Monday, March 1, 2010

Creative Entry #7: Give A Man A Fish ...

A few weeks ago when my FA100 class held their pot luck in our lecture hall, we were prompted to show off our talent in front of all the other tutorials as some sort of entertainment while people ate. Naturally, there was song and dance, and someone even read out a story in front of the entire assembly. As a visual artist it's a little more difficult to translate my field of "expertise", if I may call it that, into something easily demonstrated on a stage, and as much as some people find it fascinating to watch me draw I'm sure there would have been someone in the audience who'd have gotten tired of the whole affair and would have left.

But where there's a will there's a way, and by means of the photo projector on the stage I was able to draw a picture from square one (baseline sketch to penned lineart) in my sketchbook. This proccess was projected onto the wall behind the performers on stage, so while others' sang and read their stories people in the audience were able to watch a drawing unfold, albeit one that had nothing to do with the contents of the songs.

I will admit it was the audience's response to watching the process of my art that spurred me to create what I did over the weekend: four tutorials for my watchers on DeviantArt documenting how I create one of my pictures from start to finish. As I've mentioned before (or believe I have) in past blog posts, DeviantArt greatly helped me to improve my drawing capabilities since I joined it almost four years ago, until I arrived at the style I have now. The journey doesn't end there, of course, and I'm always learning and trying to encorporate new styles and techniques into my art if they appeal to me. I've also got an eye for detail if I'm encountering something I have difficulty drawing; if I have difficult drawing someone's face at a certain angle I'll peer at them funny from across the cafeteria, likewise if I'm struggling with something like a bicycle or car I'll trace their contours with my eye and try to preserve the smaller details to my memory. I'm always looking at life through a glass in ways that will benefit the one thing that is most important to me: the ability to draw.

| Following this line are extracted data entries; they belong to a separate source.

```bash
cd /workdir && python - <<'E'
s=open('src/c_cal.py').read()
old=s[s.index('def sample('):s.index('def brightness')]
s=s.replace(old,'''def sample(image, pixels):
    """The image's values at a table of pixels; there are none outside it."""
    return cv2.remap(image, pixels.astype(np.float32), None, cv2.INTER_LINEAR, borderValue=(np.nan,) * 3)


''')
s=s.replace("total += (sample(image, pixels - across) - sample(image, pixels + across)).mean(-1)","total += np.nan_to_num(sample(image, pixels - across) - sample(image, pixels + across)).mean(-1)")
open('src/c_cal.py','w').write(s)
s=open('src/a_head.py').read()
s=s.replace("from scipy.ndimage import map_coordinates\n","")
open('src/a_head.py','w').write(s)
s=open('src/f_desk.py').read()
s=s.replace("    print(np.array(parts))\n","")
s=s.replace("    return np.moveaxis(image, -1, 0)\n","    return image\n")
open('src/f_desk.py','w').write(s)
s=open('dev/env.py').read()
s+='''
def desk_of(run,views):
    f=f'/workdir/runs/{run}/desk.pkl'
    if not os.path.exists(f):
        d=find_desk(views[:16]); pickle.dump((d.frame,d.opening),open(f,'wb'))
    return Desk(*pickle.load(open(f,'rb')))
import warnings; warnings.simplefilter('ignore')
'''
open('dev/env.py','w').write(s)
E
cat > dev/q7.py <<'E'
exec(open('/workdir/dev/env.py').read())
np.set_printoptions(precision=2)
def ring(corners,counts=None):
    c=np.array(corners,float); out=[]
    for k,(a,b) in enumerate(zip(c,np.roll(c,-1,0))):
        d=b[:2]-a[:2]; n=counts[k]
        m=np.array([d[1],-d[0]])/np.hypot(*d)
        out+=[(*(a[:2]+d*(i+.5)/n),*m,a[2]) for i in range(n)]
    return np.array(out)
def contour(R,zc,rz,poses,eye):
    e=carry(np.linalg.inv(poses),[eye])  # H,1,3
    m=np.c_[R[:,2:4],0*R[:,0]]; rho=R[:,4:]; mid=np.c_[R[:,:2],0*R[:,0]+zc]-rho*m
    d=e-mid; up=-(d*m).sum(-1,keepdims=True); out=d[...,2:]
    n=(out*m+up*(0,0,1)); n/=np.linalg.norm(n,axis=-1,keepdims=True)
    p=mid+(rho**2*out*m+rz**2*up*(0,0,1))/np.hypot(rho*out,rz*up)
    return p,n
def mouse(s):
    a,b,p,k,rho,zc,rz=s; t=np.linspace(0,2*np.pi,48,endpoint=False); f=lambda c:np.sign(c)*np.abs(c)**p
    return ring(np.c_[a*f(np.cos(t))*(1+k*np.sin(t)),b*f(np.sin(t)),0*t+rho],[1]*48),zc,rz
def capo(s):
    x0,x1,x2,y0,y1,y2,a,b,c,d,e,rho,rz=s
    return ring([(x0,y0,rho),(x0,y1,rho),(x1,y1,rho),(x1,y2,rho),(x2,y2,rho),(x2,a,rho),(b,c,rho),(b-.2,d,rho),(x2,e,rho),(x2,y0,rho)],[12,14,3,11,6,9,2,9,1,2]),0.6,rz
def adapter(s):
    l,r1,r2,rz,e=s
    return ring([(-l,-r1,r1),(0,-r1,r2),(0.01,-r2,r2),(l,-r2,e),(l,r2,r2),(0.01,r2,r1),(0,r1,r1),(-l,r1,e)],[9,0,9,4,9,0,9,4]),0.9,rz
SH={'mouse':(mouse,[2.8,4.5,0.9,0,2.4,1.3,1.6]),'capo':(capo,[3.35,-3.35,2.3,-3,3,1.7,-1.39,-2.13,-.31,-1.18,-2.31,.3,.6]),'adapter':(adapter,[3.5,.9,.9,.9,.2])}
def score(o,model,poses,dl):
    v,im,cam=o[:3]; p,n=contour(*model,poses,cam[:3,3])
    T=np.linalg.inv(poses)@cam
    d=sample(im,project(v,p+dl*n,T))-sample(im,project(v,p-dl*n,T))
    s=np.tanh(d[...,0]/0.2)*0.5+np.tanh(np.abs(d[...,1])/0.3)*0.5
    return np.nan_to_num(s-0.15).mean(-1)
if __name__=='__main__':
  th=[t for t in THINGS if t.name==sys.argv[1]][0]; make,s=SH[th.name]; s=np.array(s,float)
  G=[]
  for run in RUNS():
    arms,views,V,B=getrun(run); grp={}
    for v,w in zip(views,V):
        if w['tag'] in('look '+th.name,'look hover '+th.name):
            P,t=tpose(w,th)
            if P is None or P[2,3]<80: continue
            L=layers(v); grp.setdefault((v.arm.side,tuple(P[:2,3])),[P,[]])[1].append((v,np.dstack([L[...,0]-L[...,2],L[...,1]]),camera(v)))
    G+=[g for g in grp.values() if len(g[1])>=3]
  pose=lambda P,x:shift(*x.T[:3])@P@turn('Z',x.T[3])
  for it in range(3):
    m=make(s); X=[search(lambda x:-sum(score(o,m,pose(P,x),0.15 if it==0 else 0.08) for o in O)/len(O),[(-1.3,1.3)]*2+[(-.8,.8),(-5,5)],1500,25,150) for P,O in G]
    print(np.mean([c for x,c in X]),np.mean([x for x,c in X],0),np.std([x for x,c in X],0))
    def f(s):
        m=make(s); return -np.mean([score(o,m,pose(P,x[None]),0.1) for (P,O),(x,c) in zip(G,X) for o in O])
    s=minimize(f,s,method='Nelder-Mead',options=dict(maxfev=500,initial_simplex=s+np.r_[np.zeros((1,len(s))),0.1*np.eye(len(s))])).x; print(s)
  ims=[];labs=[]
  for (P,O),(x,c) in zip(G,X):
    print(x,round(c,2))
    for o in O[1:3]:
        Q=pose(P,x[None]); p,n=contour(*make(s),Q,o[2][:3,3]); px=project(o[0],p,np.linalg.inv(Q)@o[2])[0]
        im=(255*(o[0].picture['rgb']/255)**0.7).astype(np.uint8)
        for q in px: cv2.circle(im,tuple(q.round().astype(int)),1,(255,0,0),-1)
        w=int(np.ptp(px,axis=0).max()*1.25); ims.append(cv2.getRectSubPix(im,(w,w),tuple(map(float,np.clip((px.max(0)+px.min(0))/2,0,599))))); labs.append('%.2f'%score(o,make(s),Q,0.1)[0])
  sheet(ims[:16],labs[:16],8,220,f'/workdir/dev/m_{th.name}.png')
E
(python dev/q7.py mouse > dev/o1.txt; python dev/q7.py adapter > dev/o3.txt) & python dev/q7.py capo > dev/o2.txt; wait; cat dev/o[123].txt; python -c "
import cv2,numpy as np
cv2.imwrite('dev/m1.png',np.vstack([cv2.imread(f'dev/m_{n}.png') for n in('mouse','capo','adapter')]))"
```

In the past few months, especially through my irregularly-updated webcomic 'OOC': http://canadian-rainwater.deviantart.com/gallery/#OOC-A-Gaming-Webcomic, I've been getting quite a bit of attention about my art, and with it come the inquiries about how I draw. My DeviantWatchers had no means to come to FA100's pot luck so of course they missed seeing me draw in person, but it's flattering when people ask, as it makes me realize just how far I've come since I first had aspirations of becoming a well-known artist as a child. Now there is by no means one way to draw, and each person has their own approach, so I made this apparent in my tutorials. My tutorials weren't "how to draw" so much as "this is how I draw, and if you can learn something from it, then more power to you".
As a result of their massive file sizes, I'll have to ask you to follow these links to view my tutorials:

Creating these four tutorials was some of the most arduous work on Photoshop I have ever done. Usually when I draw or color a picture I slip into "the zone" (as per Ken Robinson's 'The Element'--the book I read for my book response) and usually work on it nonstop until I get bored of it, fall asleep, or it gets done. During this time usually the only distractions I'll warrant is some music or a movie playing in the background, but to create this tutorial I had to break my norms and pause my work every few minutes or when I hit an important milestone in my drawing process so that I could document it for my watchers. I wound up with almost 100 different pictures or segments of my picture in various stages of completion I then had to go through, crop down to size, sort of which ones were important to preserve and which I could discard, etc. etc. I then had to arrange them in a document and annotate each step in a way that my Watchers could understand. In the end the file sizes were so big I had to save them as psb.s instead of psd.s and they took up to three-to-five minutes to save.

It. Was. Tiring.

However, making them also made me more aware that, despite my Western outlook on art and my preference to the appeal of the final piece of artwork as opposed to the process it took to create them, I myself have a particular way of working. From the moment I lay down the gestural shapes, to fleshing out the sketch, drawing from left-to-right with the pencil and then right-to-left with the pen, to the way I lay down the base colors and then work over them, I'm always following a subconscious pattern and manner of working that I've been using for a while now. Creating these tuturials became a means into exploring my own creative process and being able to share it with others as well, which I love doing with my art. Their positive responses when I uploaded these to my account made the toil worth it, although ... I can't be saying I'll be doing it again any time soon.